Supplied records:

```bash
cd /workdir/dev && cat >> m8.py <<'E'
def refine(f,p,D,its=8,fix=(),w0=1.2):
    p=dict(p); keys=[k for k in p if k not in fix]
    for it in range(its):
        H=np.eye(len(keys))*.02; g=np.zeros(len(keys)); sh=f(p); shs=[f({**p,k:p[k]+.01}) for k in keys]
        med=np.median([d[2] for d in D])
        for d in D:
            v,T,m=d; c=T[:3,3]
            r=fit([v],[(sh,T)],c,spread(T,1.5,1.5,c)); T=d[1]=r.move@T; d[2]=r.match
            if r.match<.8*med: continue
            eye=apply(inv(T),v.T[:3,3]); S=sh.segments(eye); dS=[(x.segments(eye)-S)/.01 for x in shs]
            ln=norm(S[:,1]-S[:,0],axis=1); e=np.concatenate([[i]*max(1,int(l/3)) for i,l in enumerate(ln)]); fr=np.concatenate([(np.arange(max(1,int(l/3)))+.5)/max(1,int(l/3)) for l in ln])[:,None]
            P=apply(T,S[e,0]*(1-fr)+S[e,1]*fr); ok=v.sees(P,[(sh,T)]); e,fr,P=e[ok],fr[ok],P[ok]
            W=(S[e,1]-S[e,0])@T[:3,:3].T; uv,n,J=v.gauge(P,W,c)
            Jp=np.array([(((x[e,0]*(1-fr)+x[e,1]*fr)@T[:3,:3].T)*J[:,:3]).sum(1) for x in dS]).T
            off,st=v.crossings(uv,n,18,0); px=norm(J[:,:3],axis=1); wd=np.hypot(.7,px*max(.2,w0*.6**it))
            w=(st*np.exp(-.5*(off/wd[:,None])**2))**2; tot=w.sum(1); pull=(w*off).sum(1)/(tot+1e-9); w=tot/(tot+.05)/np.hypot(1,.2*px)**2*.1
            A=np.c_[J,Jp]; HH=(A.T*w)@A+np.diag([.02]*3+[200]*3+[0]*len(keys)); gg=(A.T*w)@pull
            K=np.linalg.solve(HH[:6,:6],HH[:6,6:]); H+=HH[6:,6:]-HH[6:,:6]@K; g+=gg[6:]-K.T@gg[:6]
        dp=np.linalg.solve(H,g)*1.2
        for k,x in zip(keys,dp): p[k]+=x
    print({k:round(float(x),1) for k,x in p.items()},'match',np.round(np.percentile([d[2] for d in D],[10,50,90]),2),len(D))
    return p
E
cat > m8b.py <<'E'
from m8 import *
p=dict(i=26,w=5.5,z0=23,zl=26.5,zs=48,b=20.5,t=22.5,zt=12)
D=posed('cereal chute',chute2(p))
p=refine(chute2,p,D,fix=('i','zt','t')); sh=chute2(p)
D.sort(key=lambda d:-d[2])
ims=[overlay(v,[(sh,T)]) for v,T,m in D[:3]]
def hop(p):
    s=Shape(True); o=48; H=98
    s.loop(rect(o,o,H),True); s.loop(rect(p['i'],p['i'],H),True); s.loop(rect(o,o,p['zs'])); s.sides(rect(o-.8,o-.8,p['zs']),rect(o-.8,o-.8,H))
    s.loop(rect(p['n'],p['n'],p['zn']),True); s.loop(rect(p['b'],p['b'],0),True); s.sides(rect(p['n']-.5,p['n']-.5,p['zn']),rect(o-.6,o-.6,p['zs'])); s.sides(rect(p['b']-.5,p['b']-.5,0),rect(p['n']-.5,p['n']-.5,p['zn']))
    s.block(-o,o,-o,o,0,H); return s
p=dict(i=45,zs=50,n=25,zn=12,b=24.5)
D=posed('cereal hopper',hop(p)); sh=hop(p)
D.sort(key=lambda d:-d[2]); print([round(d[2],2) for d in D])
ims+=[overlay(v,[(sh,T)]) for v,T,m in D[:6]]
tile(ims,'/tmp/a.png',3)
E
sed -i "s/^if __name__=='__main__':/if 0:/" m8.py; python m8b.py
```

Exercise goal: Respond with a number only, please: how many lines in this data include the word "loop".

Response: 2